La crítica de la razón tecnológica / Ratzinger y Habermas, un paralelismo sostenido

por ANDRÉS OLLERO TASSARA, catedrático de Filosofía del Derecho de la Universidad Rey Juan Carlos de Madrid. (Tomado de ZENIT).

PRIMERA ENTREGA

Debo, ante todo, agradecer el honor para mÍ supone intervenir por vez primera como ponente en las sesiones plenarias de nuestra Junta, después de mi discurso de ingreso del pasado 18 de noviembre de 2008. La elección del tema no ha dejado de verse condicionada por factores aparentemente contradictorios. Por una parte, el encuentro de dos autores tan dispares como Jürgen Habermas y el entonces Cardenal Ratzinger en la Academia Católica de Baviera en enero de 2004 (1) constituyó sin duda un acontecimiento cultural de notable relevancia en el inicio de un nuevo siglo. No tiene pues nada de extraño que atrajera mi interés como posible objeto de reflexión.

Cuando ésta ya andaba avanzada pude comprobar, el pasado 27 de abril, que nuestro compañero Olegario González de Cardedal lo asumía también como principal referencia de su valiosa aportación a este pleno. Ello parecía invitar a un abandono de mi propósito inicial, pero acabé optando por no hacerlo por un doble motivo. Por una parte, en la reciente reunión de nuestra Sección, que identificamos por cierto con el discutible rótulo de "Ciencias filosóficas", se nos animó a propiciar un estudio coordinado de posibles temas de interés común; la aparente reiteración cobraba así incluso un matiz positivo. Por otra parte, en su valiosa intervención nuestro compañero dejaba claro que la amplitud temática del citado encuentro descartaba la posibilidad de agotar en una sesión sus múltiples facetas.

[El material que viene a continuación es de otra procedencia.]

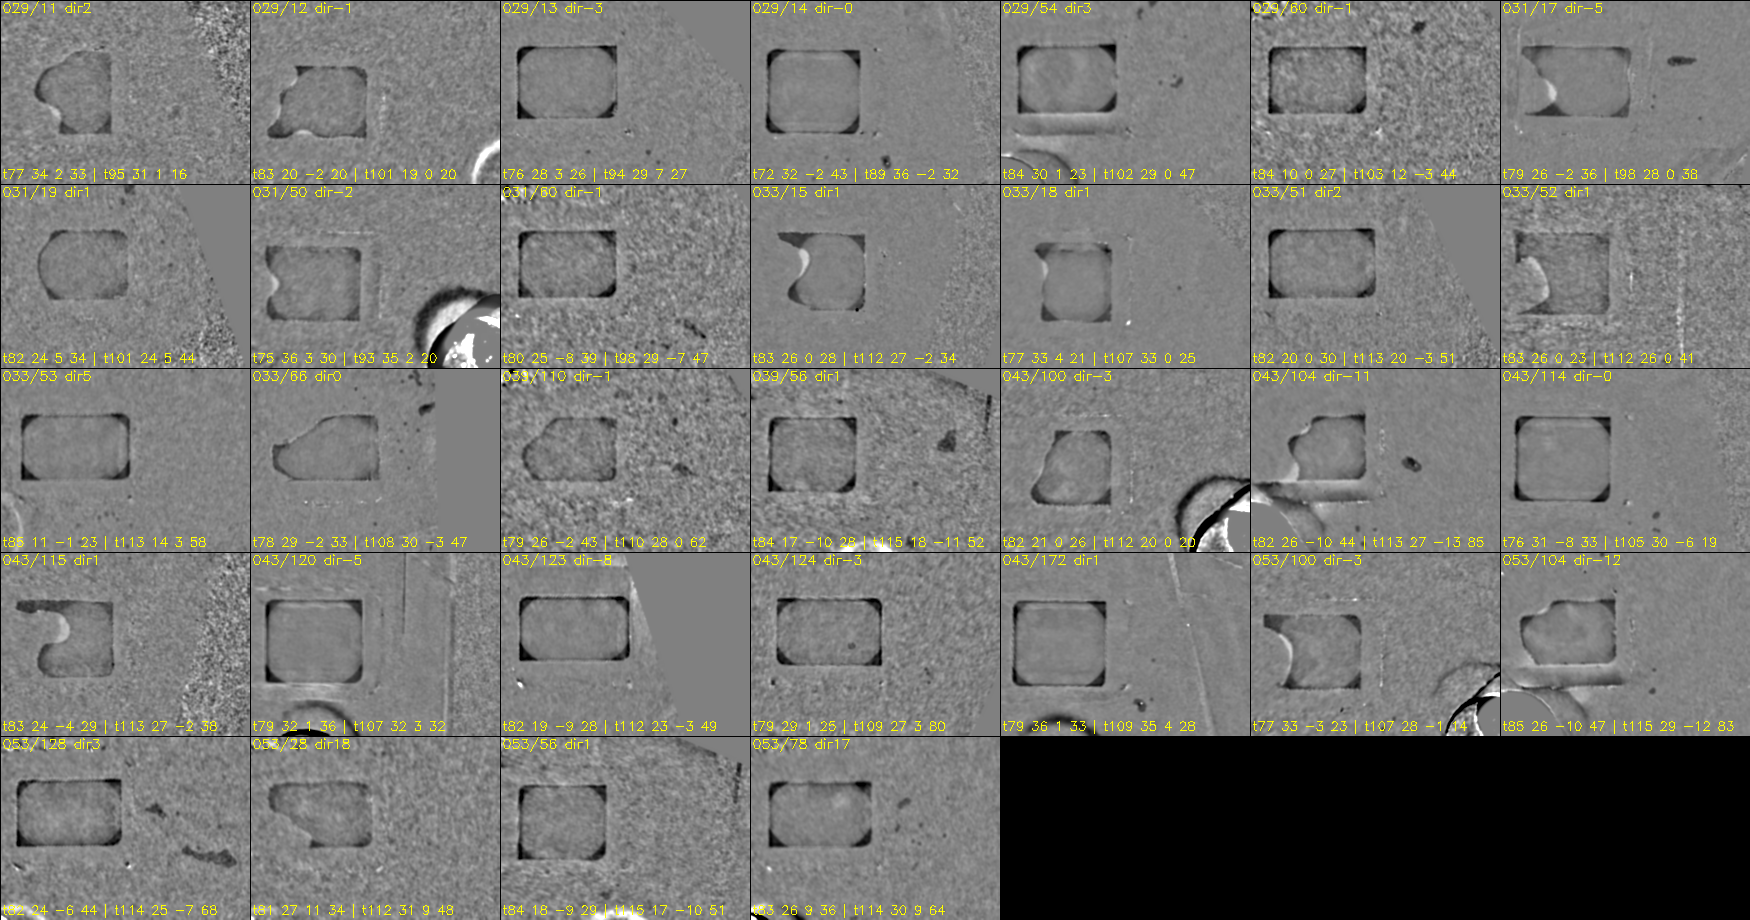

En cualquier caso, preocupado siempre de no cansar a los Señores Académicos con disertaciones redundantes, he optado por no ocuparme del texto de aquel histórico debate, para centrarme prioritariamente en otros escritos de ambos autores, posteriores cronológicamente las más de las veces, hasta el punto de que no pocos de ellos los protagoniza ya un antiguo cardenal convertida ahora en el papa Benedicto XVI. Quedaría así de relieve que la comentada convergencia en más de un aspecto entre el teólogo y el filósofo no constituía una anécdota pasajera; expresaba por el contrario, como intentaré resaltar, un más prolongado paralelismo, en el sentido más literal, ya que en ningún se llegaría a una identidad en las conclusiones.


SUTURA PARA UN DESGARRO

La relevancia de dicho encuentro es mayor si se supera la idea de que el reto actual para Europa procede de una presión multicultural fruto de la notable inmigración. Me parece más acertado reflexionar sobre el desgarro cultural interno que está experimentando; esto aumenta el interés de esta convergencia de dos figuras consolidadas en ámbitos culturales aparentemente poco conciliables, lo que convierte su encuentro en una posible saludable sutura.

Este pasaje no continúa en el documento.